HIV Threatens Child Survival

By Thato Chwaane, Mmegi/The Reporter
17/09/2007

Gaborone - Paediatric HIV care is still a major challenge in southern Africa and only a small number of affected children have access to treatment, a senior health official says.

Officially closing the first regional training workshop on paediatric HIV care at Baylor's Children's Clinical Centre of Excellence in Gaborone, Barbara Mudanga, chief health officer at the Ministry of Health, department of HIV/AIDS prevention and care, said that child survival in the region has been seriously affected by the HIV/AIDS epidemic.

She noted that in Botswana, 10 percent of the people on treatment are children under the age of 15.
She said paediatric diagnosis is now widely available and mother to child transmission has been reduced to six percent.

Some of the challenges in paediatric care are lack of special skills and knowledge required to meet the needs of children. Mudanga said the region has a limited number of paediatricians and other personnel skilled in paediatric care.

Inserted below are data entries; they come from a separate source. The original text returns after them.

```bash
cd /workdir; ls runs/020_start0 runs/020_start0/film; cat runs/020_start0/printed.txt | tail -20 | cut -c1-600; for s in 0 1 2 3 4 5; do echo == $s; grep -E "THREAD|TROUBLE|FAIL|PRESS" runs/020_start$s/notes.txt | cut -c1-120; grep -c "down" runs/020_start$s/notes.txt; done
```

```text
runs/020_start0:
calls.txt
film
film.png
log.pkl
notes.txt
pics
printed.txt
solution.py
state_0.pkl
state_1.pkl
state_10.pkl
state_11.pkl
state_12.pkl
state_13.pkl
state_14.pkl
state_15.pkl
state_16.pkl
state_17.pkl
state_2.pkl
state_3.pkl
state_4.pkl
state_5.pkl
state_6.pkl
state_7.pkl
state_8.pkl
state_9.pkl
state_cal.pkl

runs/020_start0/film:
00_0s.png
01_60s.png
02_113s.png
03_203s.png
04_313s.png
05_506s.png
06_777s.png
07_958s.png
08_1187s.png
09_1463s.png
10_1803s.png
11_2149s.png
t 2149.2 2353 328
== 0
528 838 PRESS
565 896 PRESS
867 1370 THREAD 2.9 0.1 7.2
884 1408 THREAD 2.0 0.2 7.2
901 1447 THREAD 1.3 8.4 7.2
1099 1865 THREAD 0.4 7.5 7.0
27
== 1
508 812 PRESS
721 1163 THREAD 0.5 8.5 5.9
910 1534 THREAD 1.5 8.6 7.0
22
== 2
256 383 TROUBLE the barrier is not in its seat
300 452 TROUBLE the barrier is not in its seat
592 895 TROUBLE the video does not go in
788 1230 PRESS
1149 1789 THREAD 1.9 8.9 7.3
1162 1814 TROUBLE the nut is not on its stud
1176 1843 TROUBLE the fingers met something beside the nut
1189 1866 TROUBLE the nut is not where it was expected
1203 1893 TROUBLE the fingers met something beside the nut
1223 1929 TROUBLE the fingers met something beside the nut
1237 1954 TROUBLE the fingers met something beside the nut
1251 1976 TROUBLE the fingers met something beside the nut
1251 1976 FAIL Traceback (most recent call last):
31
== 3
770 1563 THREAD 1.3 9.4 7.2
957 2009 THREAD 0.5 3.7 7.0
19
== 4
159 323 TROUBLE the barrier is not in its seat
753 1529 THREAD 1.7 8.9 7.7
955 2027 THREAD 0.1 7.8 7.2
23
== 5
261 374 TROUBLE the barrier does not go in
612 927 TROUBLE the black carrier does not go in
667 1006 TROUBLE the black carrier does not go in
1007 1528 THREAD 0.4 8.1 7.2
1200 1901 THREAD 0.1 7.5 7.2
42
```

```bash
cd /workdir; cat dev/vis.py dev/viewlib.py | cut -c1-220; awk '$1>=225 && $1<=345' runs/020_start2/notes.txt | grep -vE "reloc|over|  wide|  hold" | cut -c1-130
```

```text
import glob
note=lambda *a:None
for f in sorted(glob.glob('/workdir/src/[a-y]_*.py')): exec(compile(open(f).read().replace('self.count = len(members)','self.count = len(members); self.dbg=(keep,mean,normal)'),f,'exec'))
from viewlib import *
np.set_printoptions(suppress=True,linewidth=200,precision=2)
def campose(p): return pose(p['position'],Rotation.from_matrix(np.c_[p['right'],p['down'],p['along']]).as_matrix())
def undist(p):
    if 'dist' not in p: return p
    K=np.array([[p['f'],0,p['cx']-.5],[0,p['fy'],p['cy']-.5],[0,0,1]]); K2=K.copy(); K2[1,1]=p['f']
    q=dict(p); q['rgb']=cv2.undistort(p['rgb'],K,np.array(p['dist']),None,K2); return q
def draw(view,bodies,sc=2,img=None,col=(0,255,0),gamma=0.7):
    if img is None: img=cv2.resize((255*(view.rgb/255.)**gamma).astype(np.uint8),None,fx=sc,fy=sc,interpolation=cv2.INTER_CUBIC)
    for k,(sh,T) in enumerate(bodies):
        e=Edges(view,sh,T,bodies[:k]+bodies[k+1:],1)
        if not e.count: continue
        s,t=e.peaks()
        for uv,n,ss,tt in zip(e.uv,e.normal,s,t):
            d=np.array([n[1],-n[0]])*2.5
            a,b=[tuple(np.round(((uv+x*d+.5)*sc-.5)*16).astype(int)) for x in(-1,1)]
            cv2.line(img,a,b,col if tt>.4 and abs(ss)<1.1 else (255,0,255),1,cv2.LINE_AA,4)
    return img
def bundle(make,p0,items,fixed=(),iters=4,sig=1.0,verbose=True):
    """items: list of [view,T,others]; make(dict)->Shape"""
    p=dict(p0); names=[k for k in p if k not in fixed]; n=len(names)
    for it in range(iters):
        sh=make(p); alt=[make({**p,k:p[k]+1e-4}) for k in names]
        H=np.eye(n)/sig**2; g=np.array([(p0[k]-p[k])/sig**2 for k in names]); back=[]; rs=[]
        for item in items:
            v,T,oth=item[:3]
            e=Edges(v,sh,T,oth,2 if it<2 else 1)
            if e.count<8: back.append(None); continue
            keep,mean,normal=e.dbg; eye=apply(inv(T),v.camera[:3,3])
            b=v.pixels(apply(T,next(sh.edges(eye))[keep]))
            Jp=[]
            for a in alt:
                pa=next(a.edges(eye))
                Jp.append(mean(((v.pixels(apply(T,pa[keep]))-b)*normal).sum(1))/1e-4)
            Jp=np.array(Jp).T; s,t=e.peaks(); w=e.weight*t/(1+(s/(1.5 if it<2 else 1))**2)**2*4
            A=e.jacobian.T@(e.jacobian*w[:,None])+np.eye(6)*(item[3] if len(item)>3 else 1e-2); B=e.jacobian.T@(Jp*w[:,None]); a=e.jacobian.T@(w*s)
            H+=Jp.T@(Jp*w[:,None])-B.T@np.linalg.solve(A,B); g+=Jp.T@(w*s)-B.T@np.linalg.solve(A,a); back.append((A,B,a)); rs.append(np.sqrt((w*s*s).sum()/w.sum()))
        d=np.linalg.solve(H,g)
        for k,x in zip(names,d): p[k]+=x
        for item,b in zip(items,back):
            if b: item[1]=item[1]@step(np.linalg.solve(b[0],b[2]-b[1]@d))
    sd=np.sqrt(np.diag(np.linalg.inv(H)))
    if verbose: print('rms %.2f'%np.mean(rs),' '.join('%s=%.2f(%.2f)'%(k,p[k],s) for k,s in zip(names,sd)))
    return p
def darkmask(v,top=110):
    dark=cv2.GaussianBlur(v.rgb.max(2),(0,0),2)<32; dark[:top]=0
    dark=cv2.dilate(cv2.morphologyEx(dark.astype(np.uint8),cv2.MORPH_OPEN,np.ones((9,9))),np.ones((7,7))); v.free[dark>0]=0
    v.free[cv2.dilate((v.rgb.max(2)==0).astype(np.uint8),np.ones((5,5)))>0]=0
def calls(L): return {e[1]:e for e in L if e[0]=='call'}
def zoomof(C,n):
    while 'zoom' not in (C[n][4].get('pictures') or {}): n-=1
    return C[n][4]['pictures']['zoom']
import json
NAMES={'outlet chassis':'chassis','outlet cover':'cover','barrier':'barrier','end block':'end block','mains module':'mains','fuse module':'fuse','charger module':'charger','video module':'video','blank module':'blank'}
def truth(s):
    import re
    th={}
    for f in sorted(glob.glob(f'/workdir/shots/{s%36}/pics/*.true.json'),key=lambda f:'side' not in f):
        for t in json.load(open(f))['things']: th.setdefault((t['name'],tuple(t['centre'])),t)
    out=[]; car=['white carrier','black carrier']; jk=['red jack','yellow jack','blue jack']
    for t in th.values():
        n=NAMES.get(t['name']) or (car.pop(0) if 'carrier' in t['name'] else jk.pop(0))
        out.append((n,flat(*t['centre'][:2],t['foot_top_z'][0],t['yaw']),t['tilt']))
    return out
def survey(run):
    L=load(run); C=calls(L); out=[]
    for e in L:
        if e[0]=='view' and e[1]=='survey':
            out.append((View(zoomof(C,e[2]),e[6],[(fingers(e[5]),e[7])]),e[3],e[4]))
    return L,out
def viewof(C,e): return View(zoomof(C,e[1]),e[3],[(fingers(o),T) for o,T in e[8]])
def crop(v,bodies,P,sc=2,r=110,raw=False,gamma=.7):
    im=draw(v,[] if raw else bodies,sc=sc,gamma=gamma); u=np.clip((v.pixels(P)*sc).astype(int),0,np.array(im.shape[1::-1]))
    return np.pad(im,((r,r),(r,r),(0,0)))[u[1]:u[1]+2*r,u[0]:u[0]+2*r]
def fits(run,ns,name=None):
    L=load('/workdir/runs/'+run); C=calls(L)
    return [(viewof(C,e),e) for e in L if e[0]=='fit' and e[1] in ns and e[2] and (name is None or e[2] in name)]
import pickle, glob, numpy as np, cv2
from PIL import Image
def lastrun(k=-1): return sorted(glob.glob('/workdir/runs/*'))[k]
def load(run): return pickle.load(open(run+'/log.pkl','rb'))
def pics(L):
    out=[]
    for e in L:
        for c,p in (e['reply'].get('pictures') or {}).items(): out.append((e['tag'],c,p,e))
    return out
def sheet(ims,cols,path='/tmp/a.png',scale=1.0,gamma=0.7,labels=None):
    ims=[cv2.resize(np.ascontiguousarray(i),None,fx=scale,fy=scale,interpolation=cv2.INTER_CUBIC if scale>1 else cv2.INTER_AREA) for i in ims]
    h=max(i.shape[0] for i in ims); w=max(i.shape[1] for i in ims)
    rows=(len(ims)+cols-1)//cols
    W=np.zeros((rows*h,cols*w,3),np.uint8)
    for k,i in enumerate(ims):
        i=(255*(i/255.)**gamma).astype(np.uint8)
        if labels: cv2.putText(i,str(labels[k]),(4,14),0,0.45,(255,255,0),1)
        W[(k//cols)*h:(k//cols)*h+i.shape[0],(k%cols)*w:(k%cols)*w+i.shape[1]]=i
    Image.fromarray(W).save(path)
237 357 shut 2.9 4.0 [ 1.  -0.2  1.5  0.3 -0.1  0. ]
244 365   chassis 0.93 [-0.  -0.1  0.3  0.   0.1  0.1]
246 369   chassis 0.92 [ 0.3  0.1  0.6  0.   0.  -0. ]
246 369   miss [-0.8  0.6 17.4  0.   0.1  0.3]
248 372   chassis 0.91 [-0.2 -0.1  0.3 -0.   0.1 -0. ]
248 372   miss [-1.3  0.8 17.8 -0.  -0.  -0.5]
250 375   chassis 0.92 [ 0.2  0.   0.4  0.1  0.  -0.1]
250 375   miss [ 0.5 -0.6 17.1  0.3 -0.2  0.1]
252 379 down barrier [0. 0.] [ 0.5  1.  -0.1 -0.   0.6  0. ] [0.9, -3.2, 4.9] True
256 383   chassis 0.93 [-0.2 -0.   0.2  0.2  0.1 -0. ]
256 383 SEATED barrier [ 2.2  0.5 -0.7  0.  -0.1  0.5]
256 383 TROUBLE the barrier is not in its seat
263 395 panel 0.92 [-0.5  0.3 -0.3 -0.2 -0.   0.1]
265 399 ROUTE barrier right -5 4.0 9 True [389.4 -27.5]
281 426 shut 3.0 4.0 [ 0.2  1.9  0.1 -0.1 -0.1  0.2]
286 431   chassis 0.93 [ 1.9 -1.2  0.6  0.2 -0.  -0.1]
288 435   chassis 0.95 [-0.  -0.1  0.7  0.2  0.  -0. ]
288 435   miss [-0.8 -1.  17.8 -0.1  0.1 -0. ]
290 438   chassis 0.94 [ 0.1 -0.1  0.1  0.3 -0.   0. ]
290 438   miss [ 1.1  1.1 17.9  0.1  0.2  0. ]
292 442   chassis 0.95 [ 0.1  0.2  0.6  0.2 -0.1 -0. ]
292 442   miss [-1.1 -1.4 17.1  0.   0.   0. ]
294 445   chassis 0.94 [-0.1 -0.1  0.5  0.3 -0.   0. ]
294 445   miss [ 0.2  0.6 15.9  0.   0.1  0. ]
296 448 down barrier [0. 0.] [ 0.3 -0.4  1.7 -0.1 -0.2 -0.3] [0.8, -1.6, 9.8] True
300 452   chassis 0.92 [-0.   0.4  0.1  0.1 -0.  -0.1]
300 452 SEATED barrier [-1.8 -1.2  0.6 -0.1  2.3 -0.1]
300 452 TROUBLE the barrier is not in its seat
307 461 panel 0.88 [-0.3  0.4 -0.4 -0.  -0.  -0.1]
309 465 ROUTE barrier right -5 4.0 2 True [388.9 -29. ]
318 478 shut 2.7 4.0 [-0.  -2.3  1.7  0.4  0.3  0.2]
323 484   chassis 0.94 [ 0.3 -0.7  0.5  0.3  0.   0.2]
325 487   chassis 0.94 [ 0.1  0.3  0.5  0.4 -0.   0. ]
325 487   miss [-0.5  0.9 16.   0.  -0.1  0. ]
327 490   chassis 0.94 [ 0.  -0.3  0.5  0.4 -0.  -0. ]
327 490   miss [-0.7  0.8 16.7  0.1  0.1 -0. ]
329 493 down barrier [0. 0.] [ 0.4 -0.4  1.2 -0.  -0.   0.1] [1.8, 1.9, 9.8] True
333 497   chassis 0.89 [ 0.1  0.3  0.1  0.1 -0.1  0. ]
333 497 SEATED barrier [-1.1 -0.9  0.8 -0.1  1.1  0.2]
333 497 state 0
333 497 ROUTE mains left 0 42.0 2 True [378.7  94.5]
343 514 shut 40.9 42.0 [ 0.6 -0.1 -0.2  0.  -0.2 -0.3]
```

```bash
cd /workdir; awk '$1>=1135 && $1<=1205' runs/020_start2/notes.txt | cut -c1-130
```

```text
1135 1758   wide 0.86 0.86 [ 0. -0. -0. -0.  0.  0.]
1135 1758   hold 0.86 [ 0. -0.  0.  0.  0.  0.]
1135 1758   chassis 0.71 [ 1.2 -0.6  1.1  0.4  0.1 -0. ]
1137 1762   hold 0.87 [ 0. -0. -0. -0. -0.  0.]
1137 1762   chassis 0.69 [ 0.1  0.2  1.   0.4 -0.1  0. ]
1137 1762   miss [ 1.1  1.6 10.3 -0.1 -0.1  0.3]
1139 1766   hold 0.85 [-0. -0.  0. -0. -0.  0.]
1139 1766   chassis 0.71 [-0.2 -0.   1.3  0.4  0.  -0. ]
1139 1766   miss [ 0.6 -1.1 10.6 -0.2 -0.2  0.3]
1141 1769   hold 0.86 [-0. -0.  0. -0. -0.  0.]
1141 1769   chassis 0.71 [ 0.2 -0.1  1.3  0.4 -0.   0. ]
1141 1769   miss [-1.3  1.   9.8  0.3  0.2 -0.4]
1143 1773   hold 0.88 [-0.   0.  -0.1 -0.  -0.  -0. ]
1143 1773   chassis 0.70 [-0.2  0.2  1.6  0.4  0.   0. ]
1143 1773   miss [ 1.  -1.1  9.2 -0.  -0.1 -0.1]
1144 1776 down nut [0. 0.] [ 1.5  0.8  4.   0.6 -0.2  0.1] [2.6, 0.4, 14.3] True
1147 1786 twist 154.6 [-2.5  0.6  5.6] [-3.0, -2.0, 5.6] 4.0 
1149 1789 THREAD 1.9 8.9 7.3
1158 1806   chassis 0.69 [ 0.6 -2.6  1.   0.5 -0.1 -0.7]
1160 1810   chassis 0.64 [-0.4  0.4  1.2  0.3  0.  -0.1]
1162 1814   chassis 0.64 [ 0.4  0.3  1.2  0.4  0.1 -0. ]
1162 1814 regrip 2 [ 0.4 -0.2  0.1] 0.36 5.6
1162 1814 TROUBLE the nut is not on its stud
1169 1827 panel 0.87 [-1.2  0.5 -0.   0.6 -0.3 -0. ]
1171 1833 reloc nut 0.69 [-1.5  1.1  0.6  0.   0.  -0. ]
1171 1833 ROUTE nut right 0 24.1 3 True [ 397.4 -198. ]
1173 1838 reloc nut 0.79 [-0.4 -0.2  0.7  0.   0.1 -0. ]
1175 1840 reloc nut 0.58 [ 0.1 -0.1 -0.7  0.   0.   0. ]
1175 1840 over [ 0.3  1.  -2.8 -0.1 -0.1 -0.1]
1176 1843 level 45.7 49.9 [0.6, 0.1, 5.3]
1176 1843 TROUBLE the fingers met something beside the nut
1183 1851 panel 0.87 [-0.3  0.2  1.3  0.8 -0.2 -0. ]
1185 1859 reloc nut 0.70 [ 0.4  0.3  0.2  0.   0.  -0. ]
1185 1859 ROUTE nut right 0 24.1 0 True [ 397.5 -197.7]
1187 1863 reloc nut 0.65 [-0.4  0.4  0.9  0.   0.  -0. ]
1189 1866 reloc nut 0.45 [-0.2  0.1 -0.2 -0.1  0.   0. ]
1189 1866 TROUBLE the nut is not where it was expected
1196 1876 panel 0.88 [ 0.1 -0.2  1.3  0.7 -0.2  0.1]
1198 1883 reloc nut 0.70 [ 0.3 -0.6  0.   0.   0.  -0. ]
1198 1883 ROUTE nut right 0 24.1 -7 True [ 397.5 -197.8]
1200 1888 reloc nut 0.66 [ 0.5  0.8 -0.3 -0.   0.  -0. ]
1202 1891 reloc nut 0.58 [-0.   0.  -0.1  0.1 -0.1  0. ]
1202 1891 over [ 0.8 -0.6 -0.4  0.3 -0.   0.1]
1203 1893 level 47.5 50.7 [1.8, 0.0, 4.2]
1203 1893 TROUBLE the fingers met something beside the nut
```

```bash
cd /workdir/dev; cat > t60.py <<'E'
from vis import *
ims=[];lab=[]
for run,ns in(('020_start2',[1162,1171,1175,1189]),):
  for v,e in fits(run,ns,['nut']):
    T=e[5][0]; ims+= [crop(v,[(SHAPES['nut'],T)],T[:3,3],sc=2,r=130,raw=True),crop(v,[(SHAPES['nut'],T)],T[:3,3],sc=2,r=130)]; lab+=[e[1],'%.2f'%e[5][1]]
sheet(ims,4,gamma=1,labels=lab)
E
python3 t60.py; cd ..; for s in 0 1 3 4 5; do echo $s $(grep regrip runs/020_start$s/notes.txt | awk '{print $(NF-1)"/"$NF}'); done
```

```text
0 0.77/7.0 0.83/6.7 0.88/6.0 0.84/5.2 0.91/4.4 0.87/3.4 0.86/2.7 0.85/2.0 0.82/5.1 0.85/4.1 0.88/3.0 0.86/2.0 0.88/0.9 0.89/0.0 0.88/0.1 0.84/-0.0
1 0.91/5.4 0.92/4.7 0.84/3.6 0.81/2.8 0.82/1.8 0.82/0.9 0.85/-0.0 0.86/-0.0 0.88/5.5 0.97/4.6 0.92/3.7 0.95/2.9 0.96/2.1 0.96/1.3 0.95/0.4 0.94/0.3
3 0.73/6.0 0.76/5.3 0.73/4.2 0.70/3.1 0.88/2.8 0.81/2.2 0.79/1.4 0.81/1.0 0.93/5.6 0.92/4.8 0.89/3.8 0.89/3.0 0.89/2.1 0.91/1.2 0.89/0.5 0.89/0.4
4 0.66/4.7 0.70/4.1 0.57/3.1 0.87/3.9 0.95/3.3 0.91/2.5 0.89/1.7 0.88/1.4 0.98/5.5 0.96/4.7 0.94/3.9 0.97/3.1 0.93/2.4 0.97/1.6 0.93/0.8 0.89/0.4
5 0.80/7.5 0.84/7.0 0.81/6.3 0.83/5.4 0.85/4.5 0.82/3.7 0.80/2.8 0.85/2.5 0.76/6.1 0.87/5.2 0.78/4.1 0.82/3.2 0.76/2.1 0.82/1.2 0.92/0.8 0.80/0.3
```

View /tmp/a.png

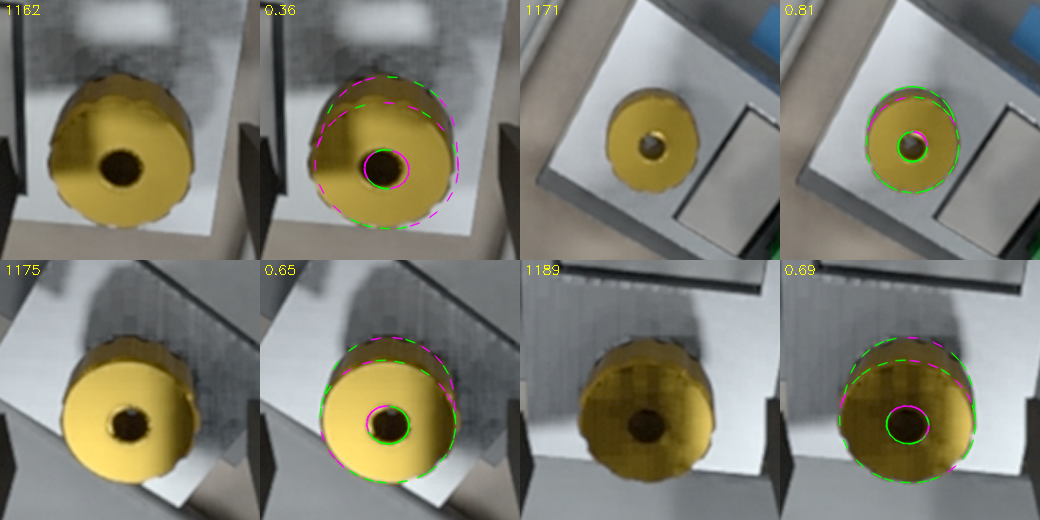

She added that there is a slow development of paediatric protocols and that the treatment regimen for children is not well developed.

"Children are continuously in transition of development stages, that is transition from childhood to adolescent which makes treatment more complex," she said.

A participant from Zimbabwe, Professor Rose Kambarami said that the regional training programme was extremely comprehensive and useful. Participants were drawn from seven countries: South Africa, Swaziland, Lesotho, Namibia, Mozambique, Zimbabwe and Botswana.

The five day training of trainers for the clinicians and programme managers addressed issues on clinical management and guidance on setting up comprehensive paediatric HIV care and treatment centres.
UNICEF country representative, Barbara Reynolds, said that in the future they will have turned the epidemic around and Africa would be different.